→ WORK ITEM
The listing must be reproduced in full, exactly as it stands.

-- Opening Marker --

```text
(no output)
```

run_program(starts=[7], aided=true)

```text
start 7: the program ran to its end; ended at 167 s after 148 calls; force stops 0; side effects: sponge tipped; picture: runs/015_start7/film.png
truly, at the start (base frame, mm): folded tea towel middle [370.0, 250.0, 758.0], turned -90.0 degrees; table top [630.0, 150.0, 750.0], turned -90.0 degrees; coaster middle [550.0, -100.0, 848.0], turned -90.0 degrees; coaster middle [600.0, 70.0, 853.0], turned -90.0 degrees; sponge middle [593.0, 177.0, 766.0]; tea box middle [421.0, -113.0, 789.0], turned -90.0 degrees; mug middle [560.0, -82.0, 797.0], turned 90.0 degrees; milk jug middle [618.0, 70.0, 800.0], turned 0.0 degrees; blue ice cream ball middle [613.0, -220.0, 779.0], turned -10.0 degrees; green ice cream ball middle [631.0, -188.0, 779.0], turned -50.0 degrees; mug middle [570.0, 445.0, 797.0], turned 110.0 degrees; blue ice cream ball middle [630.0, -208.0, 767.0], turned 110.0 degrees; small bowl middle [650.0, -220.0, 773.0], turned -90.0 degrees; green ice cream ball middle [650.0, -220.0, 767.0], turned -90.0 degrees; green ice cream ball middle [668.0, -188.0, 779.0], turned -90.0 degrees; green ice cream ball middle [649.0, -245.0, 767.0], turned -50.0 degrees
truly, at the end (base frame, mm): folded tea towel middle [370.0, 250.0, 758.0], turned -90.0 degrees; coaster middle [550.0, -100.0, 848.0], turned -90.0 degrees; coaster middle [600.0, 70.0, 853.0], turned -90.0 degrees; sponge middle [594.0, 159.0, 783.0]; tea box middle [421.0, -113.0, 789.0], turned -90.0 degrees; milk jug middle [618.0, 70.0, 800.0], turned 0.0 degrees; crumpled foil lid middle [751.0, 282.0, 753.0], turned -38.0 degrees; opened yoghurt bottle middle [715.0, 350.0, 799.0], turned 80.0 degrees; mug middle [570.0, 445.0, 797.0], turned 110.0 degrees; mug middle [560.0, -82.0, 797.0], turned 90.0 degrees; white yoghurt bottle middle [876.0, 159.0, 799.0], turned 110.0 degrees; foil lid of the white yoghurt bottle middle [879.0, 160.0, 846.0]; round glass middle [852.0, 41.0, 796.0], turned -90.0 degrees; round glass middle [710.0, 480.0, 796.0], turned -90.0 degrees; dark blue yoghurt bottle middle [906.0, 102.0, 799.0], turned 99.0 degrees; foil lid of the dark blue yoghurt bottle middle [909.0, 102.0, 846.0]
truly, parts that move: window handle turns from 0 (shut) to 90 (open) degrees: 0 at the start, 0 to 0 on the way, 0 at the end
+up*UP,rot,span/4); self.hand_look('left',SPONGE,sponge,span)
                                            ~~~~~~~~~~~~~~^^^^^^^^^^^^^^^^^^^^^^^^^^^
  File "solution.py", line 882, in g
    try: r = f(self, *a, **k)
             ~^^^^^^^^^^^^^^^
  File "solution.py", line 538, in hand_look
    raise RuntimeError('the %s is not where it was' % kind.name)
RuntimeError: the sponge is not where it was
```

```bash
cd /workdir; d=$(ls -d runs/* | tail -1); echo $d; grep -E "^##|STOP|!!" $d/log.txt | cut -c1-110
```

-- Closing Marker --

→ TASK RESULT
```text
(no output)
```

run_program(starts=[7], aided=true)

```text
start 7: the program ran to its end; ended at 167 s after 148 calls; force stops 0; side effects: sponge tipped; picture: runs/015_start7/film.png
truly, at the start (base frame, mm): folded tea towel middle [370.0, 250.0, 758.0], turned -90.0 degrees; table top [630.0, 150.0, 750.0], turned -90.0 degrees; coaster middle [550.0, -100.0, 848.0], turned -90.0 degrees; coaster middle [600.0, 70.0, 853.0], turned -90.0 degrees; sponge middle [593.0, 177.0, 766.0]; tea box middle [421.0, -113.0, 789.0], turned -90.0 degrees; mug middle [560.0, -82.0, 797.0], turned 90.0 degrees; milk jug middle [618.0, 70.0, 800.0], turned 0.0 degrees; blue ice cream ball middle [613.0, -220.0, 779.0], turned -10.0 degrees; green ice cream ball middle [631.0, -188.0, 779.0], turned -50.0 degrees; mug middle [570.0, 445.0, 797.0], turned 110.0 degrees; blue ice cream ball middle [630.0, -208.0, 767.0], turned 110.0 degrees; small bowl middle [650.0, -220.0, 773.0], turned -90.0 degrees; green ice cream ball middle [650.0, -220.0, 767.0], turned -90.0 degrees; green ice cream ball middle [668.0, -188.0, 779.0], turned -90.0 degrees; green ice cream ball middle [649.0, -245.0, 767.0], turned -50.0 degrees
truly, at the end (base frame, mm): folded tea towel middle [370.0, 250.0, 758.0], turned -90.0 degrees; coaster middle [550.0, -100.0, 848.0], turned -90.0 degrees; coaster middle [600.0, 70.0, 853.0], turned -90.0 degrees; sponge middle [594.0, 159.0, 783.0]; tea box middle [421.0, -113.0, 789.0], turned -90.0 degrees; milk jug middle [618.0, 70.0, 800.0], turned 0.0 degrees; crumpled foil lid middle [751.0, 282.0, 753.0], turned -38.0 degrees; opened yoghurt bottle middle [715.0, 350.0, 799.0], turned 80.0 degrees; mug middle [570.0, 445.0, 797.0], turned 110.0 degrees; mug middle [560.0, -82.0, 797.0], turned 90.0 degrees; white yoghurt bottle middle [876.0, 159.0, 799.0], turned 110.0 degrees; foil lid of the white yoghurt bottle middle [879.0, 160.0, 846.0]; round glass middle [852.0, 41.0, 796.0], turned -90.0 degrees; round glass middle [710.0, 480.0, 796.0], turned -90.0 degrees; dark blue yoghurt bottle middle [906.0, 102.0, 799.0], turned 99.0 degrees; foil lid of the dark blue yoghurt bottle middle [909.0, 102.0, 846.0]
truly, parts that move: window handle turns from 0 (shut) to 90 (open) degrees: 0 at the start, 0 to 0 on the way, 0 at the end
+up*UP,rot,span/4); self.hand_look('left',SPONGE,sponge,span)
                                            ~~~~~~~~~~~~~~^^^^^^^^^^^^^^^^^^^^^^^^^^^
  File "solution.py", line 882, in g
    try: r = f(self, *a, **k)
             ~^^^^^^^^^^^^^^^
  File "solution.py", line 538, in hand_look
    raise RuntimeError('the %s is not where it was' % kind.name)
RuntimeError: the sponge is not where it was
```

```bash
cd /workdir; d=$(ls -d runs/* | tail -1); echo $d; grep -E "^##|STOP|!!" $d/log.txt | cut -c1-110
```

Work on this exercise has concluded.